You Can No Longer Steal Your Mum/Friend/Ex’s Netflix Login…

The Netflix password sharing ban starts today - here's what it means.

Netflix

by Charley Ross |
Published on

Netflix are making changes that may impact how we watch our favourite shows forever.

Basically, the streaming service are clamping down so that you can no longer share your password with another household for free.

So say goodbye to stealthily logging into a Netflix account belonging to your ex boyfriend, distant family member or old housemate. It’s going to be a lot more difficult to share accounts going forward.

These changes will be coming in imminently, and it remains to be seen what kind of impact this will have on Netflix’s membership levels – when similar rules came into force in Spain, the streaming service lost more than a million subscribers within three months.

Here’s what we know so far.

What have Netflix said about the changes?

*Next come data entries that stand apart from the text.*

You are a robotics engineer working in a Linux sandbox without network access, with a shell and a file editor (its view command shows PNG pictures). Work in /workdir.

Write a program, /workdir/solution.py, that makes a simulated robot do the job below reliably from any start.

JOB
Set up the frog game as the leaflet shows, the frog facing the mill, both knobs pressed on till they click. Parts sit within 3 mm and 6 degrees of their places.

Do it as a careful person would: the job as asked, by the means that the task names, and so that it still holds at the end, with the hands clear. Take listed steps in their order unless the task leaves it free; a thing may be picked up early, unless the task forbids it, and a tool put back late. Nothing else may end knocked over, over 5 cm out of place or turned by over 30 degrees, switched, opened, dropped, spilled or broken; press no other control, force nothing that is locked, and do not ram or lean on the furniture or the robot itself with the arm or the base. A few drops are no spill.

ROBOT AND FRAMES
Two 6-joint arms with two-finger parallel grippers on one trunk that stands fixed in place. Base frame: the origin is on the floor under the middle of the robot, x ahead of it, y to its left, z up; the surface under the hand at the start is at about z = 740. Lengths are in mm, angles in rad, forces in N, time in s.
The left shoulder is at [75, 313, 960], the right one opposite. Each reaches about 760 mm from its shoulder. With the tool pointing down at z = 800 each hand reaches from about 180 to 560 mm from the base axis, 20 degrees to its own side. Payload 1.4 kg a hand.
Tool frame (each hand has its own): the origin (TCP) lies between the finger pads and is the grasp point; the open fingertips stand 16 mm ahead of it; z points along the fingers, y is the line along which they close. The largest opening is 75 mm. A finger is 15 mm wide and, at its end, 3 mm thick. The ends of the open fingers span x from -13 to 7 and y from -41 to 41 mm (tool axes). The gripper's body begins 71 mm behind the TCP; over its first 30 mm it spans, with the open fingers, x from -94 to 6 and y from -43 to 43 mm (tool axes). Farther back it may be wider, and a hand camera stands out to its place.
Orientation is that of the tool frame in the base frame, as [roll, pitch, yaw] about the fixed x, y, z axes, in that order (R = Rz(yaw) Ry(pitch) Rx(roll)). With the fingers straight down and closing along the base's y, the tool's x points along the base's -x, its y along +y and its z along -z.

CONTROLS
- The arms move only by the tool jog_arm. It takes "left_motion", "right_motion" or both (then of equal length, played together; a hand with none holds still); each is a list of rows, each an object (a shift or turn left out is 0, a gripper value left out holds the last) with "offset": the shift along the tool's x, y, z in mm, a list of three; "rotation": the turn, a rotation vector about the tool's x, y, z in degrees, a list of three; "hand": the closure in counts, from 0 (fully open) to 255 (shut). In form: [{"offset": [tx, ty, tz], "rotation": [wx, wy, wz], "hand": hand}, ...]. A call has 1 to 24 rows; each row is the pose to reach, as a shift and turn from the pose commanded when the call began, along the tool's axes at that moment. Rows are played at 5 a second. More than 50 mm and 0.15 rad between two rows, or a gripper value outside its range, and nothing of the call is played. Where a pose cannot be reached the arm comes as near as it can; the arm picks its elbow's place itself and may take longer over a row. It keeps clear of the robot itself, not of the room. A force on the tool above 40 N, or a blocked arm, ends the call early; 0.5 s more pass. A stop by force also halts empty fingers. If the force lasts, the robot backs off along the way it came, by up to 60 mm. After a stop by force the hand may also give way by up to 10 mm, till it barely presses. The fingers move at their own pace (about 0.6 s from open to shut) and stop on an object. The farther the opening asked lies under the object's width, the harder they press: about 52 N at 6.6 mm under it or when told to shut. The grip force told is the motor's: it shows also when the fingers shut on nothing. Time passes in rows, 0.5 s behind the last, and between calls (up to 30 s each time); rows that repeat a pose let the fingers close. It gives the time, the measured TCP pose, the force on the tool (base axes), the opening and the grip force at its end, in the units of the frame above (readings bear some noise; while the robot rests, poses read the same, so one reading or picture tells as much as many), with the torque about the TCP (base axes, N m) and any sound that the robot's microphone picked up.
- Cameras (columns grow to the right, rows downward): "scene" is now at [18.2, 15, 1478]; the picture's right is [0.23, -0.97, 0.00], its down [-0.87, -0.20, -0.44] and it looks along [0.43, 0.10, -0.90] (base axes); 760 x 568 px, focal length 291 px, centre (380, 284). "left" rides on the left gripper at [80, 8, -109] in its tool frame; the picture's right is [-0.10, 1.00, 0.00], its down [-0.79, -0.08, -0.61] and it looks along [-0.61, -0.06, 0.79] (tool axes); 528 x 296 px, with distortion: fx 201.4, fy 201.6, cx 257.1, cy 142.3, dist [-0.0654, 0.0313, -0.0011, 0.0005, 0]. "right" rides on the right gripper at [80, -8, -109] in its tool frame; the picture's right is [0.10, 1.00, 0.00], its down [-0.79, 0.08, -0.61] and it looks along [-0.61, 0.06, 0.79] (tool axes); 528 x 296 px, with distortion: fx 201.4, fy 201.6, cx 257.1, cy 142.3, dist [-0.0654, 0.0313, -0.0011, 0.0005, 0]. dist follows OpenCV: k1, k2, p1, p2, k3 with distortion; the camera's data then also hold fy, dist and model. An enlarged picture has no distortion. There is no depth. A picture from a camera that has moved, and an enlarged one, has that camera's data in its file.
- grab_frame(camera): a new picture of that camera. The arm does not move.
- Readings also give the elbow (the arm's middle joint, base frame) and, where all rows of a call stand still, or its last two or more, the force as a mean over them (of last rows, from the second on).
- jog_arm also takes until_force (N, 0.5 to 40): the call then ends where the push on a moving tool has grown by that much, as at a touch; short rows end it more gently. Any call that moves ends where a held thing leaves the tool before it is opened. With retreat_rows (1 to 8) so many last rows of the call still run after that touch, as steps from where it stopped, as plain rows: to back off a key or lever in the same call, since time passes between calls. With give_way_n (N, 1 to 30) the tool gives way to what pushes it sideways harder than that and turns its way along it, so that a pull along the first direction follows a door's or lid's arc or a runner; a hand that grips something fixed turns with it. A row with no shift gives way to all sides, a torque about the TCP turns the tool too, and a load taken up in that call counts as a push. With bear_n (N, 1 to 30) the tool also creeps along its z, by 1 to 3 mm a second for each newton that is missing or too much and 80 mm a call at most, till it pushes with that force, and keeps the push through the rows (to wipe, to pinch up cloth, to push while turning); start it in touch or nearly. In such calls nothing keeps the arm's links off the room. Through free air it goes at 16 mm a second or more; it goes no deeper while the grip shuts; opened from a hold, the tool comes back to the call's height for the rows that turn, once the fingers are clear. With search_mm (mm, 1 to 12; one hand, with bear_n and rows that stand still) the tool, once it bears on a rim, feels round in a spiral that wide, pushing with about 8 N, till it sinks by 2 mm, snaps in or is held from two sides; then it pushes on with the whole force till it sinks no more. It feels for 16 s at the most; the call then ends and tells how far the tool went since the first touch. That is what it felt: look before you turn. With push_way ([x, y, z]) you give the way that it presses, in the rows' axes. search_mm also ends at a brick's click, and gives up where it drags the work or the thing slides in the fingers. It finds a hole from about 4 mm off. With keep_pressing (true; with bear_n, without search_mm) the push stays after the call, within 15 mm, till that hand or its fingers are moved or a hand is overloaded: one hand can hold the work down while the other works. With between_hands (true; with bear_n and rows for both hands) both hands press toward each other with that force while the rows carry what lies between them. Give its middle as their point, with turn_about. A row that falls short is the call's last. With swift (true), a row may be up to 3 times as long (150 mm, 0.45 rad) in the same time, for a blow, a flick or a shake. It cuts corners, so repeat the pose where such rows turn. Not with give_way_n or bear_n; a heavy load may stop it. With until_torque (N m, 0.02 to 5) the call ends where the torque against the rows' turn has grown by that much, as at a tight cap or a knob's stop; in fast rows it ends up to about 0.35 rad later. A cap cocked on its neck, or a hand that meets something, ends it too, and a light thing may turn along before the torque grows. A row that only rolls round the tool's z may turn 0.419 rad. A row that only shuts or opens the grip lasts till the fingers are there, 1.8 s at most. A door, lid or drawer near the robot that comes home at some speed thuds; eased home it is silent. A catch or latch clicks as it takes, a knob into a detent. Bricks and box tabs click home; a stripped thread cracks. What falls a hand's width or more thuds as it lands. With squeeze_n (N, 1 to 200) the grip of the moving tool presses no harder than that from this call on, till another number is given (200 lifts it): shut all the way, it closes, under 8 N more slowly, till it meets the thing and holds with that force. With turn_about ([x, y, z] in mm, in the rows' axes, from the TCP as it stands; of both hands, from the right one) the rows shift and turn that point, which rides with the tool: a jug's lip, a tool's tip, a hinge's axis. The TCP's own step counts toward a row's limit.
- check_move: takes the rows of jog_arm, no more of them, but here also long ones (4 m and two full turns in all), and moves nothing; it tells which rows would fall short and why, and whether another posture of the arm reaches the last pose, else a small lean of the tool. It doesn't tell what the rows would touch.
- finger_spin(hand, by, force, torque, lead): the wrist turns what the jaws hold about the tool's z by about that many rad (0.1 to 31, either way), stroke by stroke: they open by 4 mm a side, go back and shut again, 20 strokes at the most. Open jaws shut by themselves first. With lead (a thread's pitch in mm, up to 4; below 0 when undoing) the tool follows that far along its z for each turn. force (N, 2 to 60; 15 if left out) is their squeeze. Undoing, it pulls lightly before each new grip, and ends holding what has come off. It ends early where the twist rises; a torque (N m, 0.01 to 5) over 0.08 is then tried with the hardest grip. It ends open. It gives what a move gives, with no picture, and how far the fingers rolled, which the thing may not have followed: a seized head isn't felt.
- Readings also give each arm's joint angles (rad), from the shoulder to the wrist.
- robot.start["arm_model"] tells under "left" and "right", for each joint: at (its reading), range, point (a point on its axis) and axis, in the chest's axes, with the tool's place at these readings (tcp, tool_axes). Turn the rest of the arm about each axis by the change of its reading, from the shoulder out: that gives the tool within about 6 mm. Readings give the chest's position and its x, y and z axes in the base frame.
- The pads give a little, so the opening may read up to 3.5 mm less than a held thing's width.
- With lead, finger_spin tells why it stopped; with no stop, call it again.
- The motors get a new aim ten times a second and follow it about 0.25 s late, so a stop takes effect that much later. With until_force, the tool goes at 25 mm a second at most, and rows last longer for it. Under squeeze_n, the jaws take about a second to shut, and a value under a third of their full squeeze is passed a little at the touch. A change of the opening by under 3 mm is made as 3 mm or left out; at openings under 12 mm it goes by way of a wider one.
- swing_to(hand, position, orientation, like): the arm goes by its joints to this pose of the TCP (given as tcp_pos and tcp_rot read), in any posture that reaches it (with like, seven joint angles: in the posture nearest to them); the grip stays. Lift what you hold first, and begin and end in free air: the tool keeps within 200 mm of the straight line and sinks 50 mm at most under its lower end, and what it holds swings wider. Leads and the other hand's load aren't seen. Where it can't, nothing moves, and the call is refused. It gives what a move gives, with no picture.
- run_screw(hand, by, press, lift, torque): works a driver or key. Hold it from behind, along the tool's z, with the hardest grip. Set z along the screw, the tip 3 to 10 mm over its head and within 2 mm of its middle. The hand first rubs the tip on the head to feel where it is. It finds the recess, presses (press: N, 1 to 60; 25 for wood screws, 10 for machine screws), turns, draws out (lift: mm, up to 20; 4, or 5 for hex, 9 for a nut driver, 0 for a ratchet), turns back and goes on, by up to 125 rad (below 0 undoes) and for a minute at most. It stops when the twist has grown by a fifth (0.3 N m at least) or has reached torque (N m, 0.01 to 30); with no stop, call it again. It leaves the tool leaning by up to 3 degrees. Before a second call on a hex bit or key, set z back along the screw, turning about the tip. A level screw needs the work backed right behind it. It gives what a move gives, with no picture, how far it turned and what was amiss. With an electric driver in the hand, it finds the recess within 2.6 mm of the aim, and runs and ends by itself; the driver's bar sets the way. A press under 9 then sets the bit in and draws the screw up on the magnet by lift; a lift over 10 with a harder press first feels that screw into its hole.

The streamer has started sending out emails to UK customers who are sharing passwords, with the focus on restricting membership to one household.

‘Starting today, we will be sending this email to members who are sharing Netflix outside their household in the United Kingdom,’ the email says.

‘A Netflix account is for use by one household. Everyone living in that household can use Netflix wherever they are – at home, on the go, on holiday – and take advantage of new features like Transfer Profile and Manage Access and Devices.’

Restrictions have also been announced for Netflix users in the US, Chile, Australia, Brazil, France, Germany, Mexico and Singapore.

The changes will reportedly be enforced by users checking in through their wi-fi every 31 days, and accounts being disabled if they don’t use their household wifi.

While Netflix has said we’ll still be able to use the streamer while travelling, it all seems a bit unclear how these changes will be enforced exactly.

If you want to carry on sharing passwords, how much will this cost?

Netflix will give you the option of ‘transferring a profile’ to a person outside your household that has been using your account, which would create them a new membership that they would need to pay for themselves.

Or, if you want to add an extra member to your own account, you will be adding their household, which will cost £4.99 extra month.

How have users reacted to the change of Netflix’s password sharing rules?

The changes have taken Twitter by storm, with one user resharing a 2017 tweet from Netflix’s account saying ‘love is sharing a password’, tweeting ‘love is dead’.

Others have called the change ‘greedy’ and ‘ridiculous’, telling Netflix to ‘stop forcing change on us’ and referring to this move as ‘pulling a Blockbuster’, the now-defunct video rental service.

Another user tweeted ‘Game over Netflix!’.